DISTRIBUTIONS TO SHAREHOLDERS



     Distributions of the Fund's investment company taxable income are taxable
to shareholders as ordinary income to the extent of the Fund's earnings and
profits, whether paid in cash or reinvested in additional shares. Distributions
of the Fund's net capital gain as capital gains dividends, if any, are taxable
to shareholders as long-term capital gains regardless of the length of time
shares of the Fund have been held by such shareholders. Distributions in excess
of the Fund's earnings and profits will first reduce the adjusted tax basis of a
holder's shares and, after such adjusted tax basis is reduced to zero, will
constitute capital gains to such holder (assuming such shares are held as a
capital asset). For a summary of the maximum tax rates applicable to capital
gains (including capital gain dividends), see "Capital Gains Rates" below.
Tax-exempt shareholders not subject to federal income tax on their income
generally will not be taxed on distributions from the Fund.


     Shareholders receiving distributions in the form of additional shares
issued by the Fund will be treated for federal income tax purposes as receiving
a distribution in an amount equal to the fair market value of the shares
received, determined as of the distribution date. The basis of such shares will
equal the fair market value on the distribution date.


     The Fund will inform shareholders of the source and tax status of all
distributions promptly after the close of each calendar year. Some portion of
the distributions from the Fund may be eligible for the dividends received
deduction for corporations if the Fund receives qualifying dividends during the
year and if certain requirements of the Code are satisfied.
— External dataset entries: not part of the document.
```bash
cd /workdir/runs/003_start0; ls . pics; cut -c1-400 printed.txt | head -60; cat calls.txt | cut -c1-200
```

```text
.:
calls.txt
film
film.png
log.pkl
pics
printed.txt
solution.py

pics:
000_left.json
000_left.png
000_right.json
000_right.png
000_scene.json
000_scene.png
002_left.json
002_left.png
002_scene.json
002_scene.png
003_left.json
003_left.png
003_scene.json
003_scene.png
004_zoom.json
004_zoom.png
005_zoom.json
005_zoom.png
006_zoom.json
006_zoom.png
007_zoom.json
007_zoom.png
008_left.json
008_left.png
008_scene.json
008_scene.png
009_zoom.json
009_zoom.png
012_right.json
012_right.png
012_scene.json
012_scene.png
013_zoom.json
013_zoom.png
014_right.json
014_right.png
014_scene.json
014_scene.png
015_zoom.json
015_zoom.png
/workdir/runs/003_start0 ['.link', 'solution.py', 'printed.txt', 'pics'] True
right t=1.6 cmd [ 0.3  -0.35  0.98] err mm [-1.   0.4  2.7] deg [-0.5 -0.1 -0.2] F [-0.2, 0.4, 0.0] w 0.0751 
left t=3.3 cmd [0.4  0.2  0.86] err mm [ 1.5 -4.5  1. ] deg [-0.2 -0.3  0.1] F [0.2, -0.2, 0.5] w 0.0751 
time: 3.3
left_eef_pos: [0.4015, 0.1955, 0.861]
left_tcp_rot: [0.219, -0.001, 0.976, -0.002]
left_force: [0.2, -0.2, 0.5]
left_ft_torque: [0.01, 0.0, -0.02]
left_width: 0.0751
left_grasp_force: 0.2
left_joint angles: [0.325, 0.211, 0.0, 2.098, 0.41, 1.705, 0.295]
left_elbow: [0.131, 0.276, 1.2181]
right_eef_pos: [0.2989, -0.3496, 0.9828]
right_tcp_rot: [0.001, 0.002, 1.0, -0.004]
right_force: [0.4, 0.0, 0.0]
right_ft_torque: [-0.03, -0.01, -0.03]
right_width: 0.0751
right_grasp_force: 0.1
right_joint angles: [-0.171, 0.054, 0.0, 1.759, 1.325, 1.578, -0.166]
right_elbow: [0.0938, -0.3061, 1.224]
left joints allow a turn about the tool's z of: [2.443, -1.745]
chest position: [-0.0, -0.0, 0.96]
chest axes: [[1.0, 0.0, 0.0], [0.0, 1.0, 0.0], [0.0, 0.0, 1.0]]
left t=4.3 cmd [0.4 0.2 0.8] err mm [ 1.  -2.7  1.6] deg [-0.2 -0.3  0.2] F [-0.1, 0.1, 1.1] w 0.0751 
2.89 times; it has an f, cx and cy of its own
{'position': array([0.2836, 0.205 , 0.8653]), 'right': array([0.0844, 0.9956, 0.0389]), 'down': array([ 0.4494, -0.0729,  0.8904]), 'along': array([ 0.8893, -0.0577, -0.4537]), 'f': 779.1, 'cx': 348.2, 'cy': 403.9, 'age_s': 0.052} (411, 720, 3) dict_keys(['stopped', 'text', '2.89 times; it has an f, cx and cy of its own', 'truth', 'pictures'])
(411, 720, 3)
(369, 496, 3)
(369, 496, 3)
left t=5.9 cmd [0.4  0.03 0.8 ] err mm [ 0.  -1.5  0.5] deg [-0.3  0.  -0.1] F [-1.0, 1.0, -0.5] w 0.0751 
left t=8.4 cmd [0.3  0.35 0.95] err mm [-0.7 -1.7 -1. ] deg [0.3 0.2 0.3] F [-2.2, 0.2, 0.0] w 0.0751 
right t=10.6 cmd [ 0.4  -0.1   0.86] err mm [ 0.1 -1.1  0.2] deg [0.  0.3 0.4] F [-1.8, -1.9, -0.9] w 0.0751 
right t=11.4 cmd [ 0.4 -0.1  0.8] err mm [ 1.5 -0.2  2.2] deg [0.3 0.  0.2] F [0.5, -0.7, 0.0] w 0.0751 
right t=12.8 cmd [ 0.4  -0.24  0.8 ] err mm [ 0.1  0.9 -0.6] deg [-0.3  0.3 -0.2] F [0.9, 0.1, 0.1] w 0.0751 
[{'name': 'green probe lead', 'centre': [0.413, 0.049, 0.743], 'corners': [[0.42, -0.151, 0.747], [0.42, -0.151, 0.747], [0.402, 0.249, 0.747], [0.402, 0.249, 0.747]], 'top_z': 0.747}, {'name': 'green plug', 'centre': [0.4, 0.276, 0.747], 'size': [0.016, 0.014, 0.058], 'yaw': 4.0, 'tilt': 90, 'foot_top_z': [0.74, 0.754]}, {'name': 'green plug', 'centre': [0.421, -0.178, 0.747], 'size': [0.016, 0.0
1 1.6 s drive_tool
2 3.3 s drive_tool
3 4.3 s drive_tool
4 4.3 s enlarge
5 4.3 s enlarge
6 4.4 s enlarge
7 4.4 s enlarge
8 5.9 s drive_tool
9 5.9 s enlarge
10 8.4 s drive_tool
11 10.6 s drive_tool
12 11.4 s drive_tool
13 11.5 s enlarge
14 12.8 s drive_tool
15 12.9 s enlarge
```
     Although dividends generally will be treated as distributed when paid,
dividends declared in October, November or December, payable to shareholders of
record on a specified date in such month and paid during January of the
following year will be treated as having been distributed by the Fund and
received by the shareholders on the December 31st prior to the date of payment.
In addition, certain other distributions made after the close of a taxable year
of the Fund may be "spilled back" and treated as paid by the Fund (except for
purposes of the 4% excise tax) during such taxable year. In such case,
shareholders will be treated as having received such dividends in the taxable
year in which the distribution was actually made.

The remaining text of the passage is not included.